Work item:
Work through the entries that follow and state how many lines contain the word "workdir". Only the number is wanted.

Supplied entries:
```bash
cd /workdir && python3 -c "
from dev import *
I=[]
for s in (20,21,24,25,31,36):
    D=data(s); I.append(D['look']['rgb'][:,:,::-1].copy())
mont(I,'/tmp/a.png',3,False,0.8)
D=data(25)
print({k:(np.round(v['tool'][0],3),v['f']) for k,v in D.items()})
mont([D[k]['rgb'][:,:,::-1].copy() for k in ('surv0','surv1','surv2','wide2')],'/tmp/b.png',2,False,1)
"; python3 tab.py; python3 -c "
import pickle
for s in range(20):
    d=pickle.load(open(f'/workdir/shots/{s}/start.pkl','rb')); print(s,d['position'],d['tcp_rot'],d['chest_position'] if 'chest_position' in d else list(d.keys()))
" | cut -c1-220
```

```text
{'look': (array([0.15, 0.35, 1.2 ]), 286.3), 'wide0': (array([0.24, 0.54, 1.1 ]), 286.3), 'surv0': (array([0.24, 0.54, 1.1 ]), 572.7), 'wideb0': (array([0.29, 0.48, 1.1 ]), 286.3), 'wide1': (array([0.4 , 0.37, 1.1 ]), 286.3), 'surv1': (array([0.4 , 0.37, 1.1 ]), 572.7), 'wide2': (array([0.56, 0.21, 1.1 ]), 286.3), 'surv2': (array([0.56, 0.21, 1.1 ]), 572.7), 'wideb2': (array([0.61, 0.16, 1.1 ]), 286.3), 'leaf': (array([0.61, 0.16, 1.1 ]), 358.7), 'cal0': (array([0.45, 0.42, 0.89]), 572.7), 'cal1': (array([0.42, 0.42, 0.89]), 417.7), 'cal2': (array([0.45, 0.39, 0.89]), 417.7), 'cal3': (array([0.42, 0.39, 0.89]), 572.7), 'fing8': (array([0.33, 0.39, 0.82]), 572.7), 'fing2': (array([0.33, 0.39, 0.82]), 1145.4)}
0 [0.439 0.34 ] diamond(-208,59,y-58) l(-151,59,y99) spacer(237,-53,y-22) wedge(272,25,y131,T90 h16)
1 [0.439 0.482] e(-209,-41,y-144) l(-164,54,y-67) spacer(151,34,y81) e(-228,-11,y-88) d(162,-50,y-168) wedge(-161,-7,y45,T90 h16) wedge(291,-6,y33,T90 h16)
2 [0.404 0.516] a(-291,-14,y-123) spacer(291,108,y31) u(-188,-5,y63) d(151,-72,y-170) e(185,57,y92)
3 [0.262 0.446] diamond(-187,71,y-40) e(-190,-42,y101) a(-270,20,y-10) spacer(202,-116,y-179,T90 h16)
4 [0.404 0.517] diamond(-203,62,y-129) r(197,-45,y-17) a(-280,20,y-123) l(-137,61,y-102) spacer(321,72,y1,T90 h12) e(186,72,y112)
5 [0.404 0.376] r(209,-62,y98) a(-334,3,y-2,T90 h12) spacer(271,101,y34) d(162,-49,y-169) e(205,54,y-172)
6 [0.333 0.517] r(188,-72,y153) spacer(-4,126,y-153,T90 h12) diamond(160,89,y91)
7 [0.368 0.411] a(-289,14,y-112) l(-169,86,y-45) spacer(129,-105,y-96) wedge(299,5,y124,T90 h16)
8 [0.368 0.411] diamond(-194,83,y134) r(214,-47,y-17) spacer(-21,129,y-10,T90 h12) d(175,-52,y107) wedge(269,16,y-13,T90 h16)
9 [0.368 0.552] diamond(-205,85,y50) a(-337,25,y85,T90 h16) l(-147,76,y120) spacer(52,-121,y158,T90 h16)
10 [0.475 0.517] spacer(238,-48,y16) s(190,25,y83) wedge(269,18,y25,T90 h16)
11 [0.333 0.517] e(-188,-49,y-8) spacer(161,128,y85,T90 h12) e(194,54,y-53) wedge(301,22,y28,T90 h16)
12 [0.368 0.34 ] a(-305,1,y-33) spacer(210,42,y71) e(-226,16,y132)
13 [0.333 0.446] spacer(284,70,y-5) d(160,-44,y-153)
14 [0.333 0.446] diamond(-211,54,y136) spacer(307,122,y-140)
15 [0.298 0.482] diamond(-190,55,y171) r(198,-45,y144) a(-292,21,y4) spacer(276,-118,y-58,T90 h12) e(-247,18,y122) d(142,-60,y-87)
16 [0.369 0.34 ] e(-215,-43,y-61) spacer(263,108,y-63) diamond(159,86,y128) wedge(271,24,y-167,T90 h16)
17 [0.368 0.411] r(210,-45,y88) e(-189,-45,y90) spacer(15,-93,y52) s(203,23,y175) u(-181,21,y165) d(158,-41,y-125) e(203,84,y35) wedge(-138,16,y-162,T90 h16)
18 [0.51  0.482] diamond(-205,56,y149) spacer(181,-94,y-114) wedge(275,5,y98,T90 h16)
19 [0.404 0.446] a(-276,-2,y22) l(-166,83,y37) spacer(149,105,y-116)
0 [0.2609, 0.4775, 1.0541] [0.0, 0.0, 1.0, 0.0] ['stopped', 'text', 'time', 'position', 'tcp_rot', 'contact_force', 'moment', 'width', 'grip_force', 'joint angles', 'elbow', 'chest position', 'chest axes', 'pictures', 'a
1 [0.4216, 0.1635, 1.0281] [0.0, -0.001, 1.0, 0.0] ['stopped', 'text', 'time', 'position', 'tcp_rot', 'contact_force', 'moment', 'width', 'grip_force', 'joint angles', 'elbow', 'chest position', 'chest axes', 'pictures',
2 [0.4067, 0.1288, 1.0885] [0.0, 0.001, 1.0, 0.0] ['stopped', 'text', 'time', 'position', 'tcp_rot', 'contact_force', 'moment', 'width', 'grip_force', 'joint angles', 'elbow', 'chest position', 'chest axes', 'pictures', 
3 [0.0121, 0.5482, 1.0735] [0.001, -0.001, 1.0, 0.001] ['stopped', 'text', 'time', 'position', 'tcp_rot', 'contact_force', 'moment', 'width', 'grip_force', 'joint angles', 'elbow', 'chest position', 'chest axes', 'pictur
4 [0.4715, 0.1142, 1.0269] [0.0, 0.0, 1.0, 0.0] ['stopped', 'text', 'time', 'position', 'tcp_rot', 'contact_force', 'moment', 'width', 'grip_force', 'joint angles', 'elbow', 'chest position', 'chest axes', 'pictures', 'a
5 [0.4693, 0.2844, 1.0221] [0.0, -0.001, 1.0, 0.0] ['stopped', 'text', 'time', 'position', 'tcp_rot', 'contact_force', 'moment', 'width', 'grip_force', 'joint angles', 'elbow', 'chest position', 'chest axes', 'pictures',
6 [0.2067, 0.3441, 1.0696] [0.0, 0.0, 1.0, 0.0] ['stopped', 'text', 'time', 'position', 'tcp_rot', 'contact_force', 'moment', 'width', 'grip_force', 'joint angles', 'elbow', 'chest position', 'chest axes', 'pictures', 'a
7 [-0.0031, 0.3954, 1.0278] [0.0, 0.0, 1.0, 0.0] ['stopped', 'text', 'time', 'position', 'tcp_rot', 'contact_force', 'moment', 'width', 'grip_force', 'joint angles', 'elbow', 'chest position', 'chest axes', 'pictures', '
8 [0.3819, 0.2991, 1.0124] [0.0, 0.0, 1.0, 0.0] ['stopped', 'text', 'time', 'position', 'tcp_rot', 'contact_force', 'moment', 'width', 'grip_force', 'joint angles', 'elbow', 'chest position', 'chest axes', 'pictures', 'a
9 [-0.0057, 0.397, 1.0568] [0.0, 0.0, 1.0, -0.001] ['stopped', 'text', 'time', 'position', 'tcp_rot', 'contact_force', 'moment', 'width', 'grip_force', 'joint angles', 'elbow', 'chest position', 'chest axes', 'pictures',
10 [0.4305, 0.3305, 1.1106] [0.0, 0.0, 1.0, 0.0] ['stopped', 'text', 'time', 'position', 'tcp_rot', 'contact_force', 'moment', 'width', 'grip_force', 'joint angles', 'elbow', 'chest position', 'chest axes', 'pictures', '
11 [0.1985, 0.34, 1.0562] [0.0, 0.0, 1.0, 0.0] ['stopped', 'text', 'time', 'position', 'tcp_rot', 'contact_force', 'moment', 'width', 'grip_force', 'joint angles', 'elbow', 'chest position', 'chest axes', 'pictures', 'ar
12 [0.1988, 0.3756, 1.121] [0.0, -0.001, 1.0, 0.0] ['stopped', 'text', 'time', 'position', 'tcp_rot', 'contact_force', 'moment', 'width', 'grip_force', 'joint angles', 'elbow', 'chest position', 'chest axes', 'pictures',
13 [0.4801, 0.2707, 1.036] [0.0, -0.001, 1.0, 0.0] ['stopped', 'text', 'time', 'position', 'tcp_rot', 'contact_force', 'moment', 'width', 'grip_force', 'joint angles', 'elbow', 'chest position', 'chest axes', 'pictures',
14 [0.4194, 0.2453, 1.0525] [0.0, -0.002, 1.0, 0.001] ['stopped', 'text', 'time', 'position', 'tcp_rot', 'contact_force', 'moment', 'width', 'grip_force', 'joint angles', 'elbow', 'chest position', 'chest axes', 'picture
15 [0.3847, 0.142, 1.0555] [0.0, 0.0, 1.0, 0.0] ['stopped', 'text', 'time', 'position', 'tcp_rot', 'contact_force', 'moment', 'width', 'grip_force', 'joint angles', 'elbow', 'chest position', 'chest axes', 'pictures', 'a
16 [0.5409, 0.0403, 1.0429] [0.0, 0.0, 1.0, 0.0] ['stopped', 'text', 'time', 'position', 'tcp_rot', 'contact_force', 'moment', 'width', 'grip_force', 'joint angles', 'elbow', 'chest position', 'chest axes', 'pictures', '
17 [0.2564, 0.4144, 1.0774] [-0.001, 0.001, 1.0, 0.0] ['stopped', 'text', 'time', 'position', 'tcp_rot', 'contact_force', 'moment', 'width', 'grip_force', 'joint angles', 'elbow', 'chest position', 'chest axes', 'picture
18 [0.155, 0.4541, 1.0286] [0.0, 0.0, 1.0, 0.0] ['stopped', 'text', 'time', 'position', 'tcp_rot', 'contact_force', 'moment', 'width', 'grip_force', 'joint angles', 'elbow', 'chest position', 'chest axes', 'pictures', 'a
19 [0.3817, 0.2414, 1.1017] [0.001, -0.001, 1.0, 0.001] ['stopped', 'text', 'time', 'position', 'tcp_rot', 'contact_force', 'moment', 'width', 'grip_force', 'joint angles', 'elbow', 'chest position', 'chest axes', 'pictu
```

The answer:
2